Chris Marsden of the University of Sussex has posted Open Access to Law – How Soon? at the site of the Society for Computers and Law.
Here is the introduction to the post:
Professor Chris Marsden explains what is behind the Openlaws.eu project and explores the current landscape of access to law in the UK.
The law is a slow-moving beast, as are most lawyers (members of this august Society obviously excepted). Yet with more non-professionals appearing before the courts, in an ever more litigious society, but with fewer resources to engage legal professionals, learning something of the law is more important than ever. In a Knowledge Society, citizens can now access information about their surgeon, their school, their university professor, their neighbours – but not the law, with few exceptions.

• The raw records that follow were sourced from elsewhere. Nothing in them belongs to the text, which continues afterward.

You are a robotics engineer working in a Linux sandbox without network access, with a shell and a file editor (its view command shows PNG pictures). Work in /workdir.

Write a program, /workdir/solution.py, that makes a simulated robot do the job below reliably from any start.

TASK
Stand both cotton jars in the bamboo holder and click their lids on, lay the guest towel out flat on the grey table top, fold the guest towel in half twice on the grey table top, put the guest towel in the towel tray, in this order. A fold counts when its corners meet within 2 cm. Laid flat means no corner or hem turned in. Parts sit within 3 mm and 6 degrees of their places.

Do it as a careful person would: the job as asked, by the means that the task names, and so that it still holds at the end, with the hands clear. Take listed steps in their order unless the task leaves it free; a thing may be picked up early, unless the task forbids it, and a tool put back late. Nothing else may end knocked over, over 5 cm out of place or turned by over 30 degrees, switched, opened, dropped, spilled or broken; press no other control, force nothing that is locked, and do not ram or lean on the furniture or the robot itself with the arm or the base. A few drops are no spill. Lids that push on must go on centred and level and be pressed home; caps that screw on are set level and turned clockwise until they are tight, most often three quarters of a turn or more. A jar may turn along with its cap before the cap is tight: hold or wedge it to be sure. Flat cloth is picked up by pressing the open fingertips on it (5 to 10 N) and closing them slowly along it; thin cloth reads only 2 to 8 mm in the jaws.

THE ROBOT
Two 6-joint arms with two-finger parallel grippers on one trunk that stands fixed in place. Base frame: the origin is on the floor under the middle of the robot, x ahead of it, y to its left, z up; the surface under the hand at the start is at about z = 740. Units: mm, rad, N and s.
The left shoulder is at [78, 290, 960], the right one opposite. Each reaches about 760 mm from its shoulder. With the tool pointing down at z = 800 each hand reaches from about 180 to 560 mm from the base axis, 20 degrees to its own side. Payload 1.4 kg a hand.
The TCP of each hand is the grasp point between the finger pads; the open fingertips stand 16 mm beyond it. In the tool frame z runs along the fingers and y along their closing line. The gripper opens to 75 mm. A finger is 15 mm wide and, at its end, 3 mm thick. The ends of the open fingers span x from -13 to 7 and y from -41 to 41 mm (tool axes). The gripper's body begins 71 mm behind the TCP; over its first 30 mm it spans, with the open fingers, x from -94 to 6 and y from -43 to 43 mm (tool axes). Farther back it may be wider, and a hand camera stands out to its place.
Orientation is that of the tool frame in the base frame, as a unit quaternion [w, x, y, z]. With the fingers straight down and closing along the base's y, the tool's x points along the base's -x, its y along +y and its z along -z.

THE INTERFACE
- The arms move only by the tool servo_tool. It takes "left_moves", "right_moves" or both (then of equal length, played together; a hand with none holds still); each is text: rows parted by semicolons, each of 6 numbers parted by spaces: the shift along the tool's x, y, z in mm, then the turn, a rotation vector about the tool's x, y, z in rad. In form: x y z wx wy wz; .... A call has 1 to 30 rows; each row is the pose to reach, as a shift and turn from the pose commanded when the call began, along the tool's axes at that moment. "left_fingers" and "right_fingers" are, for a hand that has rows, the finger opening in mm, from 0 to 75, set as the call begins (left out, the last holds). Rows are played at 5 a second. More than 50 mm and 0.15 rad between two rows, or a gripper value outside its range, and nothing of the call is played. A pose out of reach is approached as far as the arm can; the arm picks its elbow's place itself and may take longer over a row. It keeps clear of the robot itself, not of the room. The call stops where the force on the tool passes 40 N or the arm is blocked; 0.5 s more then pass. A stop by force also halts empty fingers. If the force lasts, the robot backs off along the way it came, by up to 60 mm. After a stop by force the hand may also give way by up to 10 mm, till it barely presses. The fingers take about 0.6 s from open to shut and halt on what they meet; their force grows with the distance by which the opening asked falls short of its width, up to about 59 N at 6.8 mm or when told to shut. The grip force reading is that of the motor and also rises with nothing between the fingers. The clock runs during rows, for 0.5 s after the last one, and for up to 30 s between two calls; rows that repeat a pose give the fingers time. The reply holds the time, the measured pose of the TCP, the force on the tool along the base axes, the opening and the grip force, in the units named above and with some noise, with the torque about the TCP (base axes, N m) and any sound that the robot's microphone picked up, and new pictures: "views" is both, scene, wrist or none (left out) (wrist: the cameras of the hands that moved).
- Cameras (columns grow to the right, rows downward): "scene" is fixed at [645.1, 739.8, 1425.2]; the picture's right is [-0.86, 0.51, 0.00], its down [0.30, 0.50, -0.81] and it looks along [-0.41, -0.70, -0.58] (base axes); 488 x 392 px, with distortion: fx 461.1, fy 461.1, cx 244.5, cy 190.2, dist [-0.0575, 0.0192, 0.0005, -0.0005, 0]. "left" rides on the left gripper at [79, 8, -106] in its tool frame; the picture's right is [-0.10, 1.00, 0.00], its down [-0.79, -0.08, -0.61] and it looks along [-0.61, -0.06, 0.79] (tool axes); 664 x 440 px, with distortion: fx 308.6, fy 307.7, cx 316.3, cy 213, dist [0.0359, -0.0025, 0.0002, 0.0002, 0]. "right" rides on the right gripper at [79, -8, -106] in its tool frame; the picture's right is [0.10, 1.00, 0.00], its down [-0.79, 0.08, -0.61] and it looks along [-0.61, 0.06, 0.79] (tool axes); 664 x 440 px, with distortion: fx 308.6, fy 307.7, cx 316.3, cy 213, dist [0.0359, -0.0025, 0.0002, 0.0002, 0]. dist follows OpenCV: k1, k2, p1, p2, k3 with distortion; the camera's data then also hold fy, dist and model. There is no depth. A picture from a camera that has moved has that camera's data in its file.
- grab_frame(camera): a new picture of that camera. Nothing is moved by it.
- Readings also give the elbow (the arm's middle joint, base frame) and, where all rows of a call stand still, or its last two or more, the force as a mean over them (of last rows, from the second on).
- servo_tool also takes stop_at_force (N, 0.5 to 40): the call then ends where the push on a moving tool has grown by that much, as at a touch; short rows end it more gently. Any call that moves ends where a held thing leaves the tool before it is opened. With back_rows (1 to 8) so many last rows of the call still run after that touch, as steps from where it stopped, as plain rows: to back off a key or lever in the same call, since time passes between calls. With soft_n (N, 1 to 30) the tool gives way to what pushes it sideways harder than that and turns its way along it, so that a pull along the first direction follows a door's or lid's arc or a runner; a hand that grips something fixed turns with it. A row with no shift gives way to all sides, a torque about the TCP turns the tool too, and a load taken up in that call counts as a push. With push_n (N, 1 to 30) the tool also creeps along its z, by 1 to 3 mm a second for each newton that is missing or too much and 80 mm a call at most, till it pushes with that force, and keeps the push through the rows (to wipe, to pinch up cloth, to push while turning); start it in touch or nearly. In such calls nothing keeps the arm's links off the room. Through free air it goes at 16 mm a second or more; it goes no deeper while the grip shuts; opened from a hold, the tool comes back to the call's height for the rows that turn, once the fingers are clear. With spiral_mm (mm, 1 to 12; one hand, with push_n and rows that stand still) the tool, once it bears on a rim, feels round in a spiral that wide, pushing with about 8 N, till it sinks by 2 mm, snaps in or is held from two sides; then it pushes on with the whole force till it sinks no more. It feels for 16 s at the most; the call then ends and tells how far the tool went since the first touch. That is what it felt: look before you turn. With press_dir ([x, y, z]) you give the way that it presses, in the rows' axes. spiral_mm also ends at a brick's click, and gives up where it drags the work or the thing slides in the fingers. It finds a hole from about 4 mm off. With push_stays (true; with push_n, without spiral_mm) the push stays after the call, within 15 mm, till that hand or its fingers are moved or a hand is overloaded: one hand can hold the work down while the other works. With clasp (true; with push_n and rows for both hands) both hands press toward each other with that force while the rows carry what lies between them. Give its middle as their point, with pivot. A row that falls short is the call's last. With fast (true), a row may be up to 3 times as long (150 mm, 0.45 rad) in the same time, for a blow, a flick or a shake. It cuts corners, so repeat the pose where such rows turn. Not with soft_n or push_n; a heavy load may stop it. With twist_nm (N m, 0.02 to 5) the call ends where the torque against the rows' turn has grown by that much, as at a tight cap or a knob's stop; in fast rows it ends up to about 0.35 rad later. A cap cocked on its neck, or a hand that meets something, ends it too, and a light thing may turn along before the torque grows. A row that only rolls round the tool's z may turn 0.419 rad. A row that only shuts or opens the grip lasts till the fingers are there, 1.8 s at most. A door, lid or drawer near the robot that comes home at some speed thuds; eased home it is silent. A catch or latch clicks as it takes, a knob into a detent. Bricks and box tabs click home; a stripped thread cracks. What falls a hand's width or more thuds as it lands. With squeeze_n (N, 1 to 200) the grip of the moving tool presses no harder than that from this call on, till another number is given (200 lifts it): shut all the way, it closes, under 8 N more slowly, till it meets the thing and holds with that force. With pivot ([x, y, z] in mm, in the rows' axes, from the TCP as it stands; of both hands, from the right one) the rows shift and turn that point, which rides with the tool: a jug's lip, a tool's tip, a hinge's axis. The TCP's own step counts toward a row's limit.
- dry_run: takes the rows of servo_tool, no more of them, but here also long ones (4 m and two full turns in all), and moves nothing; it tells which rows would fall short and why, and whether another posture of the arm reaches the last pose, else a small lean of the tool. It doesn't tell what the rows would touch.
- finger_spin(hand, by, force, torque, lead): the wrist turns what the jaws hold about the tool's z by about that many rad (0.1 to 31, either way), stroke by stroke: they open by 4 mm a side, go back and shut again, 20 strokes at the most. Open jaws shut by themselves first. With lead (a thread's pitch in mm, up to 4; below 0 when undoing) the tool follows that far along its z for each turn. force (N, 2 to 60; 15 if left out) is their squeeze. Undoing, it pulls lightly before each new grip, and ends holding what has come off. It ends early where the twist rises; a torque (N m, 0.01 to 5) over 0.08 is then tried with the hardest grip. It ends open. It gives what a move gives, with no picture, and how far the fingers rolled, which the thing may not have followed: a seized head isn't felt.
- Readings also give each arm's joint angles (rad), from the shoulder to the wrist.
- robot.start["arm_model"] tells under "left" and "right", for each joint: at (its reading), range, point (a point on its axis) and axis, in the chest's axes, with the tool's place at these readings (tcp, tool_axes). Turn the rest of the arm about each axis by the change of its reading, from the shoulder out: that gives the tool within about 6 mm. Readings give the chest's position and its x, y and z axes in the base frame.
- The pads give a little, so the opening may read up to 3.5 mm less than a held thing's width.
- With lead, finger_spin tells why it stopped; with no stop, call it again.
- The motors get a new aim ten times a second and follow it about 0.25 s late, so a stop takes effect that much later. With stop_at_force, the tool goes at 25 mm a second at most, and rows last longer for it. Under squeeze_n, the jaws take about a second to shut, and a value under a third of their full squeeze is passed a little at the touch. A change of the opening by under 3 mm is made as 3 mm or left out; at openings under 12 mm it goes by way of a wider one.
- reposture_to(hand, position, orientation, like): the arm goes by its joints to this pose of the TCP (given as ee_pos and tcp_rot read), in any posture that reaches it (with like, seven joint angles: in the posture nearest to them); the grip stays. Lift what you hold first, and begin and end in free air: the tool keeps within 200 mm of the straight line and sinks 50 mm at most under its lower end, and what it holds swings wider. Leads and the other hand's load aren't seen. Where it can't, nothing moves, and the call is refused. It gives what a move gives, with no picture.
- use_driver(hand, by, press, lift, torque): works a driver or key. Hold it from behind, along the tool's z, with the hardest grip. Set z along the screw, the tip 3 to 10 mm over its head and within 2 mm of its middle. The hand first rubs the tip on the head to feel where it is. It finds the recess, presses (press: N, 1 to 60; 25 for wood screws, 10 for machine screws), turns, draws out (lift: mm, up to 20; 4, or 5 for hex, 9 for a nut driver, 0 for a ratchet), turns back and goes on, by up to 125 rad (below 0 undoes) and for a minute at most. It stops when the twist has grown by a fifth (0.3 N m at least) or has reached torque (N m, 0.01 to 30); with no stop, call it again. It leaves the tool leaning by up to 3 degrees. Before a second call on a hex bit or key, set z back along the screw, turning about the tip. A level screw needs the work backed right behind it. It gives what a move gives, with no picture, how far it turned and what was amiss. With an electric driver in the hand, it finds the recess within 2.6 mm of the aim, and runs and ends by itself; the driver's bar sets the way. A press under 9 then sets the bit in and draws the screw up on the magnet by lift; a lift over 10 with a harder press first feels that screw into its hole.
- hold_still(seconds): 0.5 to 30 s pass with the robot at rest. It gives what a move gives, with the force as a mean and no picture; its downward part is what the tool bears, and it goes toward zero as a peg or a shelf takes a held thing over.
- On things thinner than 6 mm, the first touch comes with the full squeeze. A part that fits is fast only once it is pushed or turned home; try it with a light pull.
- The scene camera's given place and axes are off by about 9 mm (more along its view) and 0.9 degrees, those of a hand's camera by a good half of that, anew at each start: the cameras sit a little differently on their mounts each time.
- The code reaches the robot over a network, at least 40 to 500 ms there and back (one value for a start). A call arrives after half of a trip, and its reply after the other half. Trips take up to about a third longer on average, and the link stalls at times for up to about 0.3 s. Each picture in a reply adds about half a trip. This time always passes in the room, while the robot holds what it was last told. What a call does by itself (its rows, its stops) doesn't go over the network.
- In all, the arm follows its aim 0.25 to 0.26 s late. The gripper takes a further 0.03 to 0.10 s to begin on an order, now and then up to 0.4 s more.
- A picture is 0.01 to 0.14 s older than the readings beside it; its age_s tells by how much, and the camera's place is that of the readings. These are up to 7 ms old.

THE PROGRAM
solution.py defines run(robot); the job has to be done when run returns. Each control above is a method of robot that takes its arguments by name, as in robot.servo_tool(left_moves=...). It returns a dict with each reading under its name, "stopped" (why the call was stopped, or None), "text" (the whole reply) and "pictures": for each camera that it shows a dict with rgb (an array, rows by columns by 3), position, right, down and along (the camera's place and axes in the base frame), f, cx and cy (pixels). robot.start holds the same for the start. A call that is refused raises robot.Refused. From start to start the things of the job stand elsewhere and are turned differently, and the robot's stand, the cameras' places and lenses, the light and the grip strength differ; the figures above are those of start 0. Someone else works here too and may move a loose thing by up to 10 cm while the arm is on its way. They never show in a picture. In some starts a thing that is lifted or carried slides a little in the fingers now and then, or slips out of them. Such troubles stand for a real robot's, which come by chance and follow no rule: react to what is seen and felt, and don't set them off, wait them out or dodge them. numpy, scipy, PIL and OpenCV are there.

This is untenable; governments worldwide, together with legal professionals and scholars, have in the past two decades made plans to move towards open access to law via the Internet. This article explores how far the English law has moved, and what remains to be done. It concludes by explaining the pan-European openlaws.eu project, which is releasing its beta version in a Salzburg code camp on 20-21 March (the hills may well be alive with the sound of legal hacking). […]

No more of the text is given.